Но я не сделал этого, так как, сидя один, я отправился в удивительное
путешествие: мой разум расширился и воспарил ввысь, пока не охватил всю
нашу планету, и души всего человечества смешались с моей. И привиделись
мне чудеса. Я увидел, как мой побратим Ноим снимает копии с моих
воспоминаний и раздает их тем, кому доверял, а с этих копий снимаются
другие, и они ходят по рукам во всех провинциях Велады. И с юга приходит
судно, доверху груженное белым порошком, желанным не только для избранных,
не только для герцога Шумарского или маркиза Война, но и для тысяч простых
граждан, для людей, тоскующих о любви, для тех, кому тесны рамки Завета,
для тех, кто жаждет общения с душами других людей. И хотя стражи старых
порядков делают все, чтобы остановить этот процесс, но уже поздно, ибо
старый Завет изжил себя и любовь и радость душевного общения невозможно
больше прятать. Соединение душ продолжается, возникает целая сеть общения,
сверкающие нити чувственных ощущений связывают каждого индивидуума со всем
человечеством на этой планете. Завершается пора перемен, и устанавливается
Новый Завет. Я видел все это из обшарпанной лачуги в Выжженных Низинах. Я
видел, как рушатся старые стены. Я видел ослепительный свет всеобщей
любви. Я видел новые лица, изменившиеся и восторженные. Руки касаются рук.
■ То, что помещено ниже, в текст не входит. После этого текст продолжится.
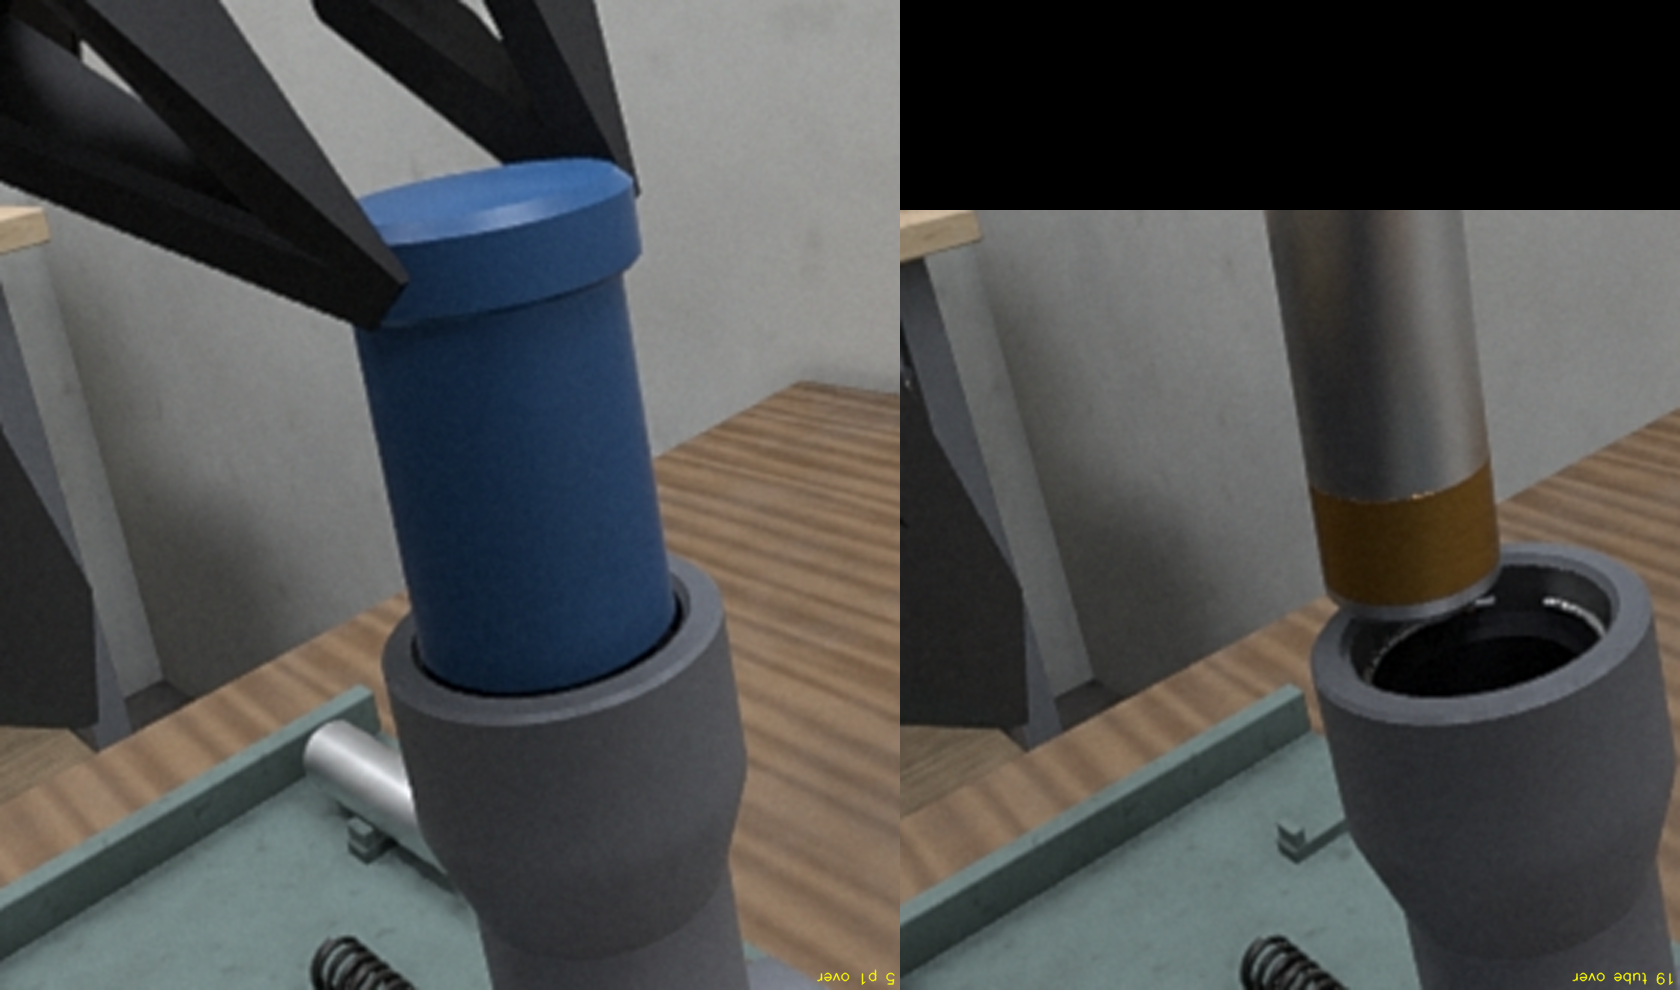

Души прикасаются к душам. Это видение огнем горело в моей душе целых
полдня, наполняя меня такой радостью, какой я никогда не испытывал. И
только тогда, когда начало ослабевать действие наркотика, я понял, что это
было просто моей фантазией.
А может быть, это и не будет в дальнейшем фантазией. Возможно, Ноим
найдет читателей, для которых я писал свои воспоминания, и, возможно,
другие убедятся что нужно следовать по моему пути, пока не станет много
таких, как я. Тогда изменения будут всеобщими и необратимыми. Такое
случалось и раньше. Я исчезну, я - предтеча, апостол, замученный пророк.
Но то что я написал, будет жить, и благодаря мне все вы изменитесь! Это не
праздная моя мечта.
Последняя страница написана перед самыми сумерками. Солнце спешит к
Хашторам. Скоро как пленник Стиррона я последую за ним. Я возьму эту
маленькую рукопись с собой, и если мне повезет, как-нибудь передам ее
Ноиму. Я не знаю, удастся ли мне это, не знаю, что случится со мной и с
моей книгой. Если эти две части сольются в одну и вы прочтете все мои
воспоминания полностью, то я уверен: дело мое не умрет. Из одного только
этого воссоединения могут произойти перемены в Веладе, перемены для всех
вас. Если вы дочитали до этого места, я уже не умру в вашей душе. Так я
говорю тебе, мой неизвестный читатель, что я люблю тебя и протягиваю тебе
руку; я, который был Кинналлом Даривалем, я, который проложил первый путь,
я, который обещал тебе, неизвестный друг, рассказать о себе и теперь могу
сказать, что выполнил это обещание. Идите и ищите. Идите и любите, идите и
не таитесь. Идите и будете исцелены.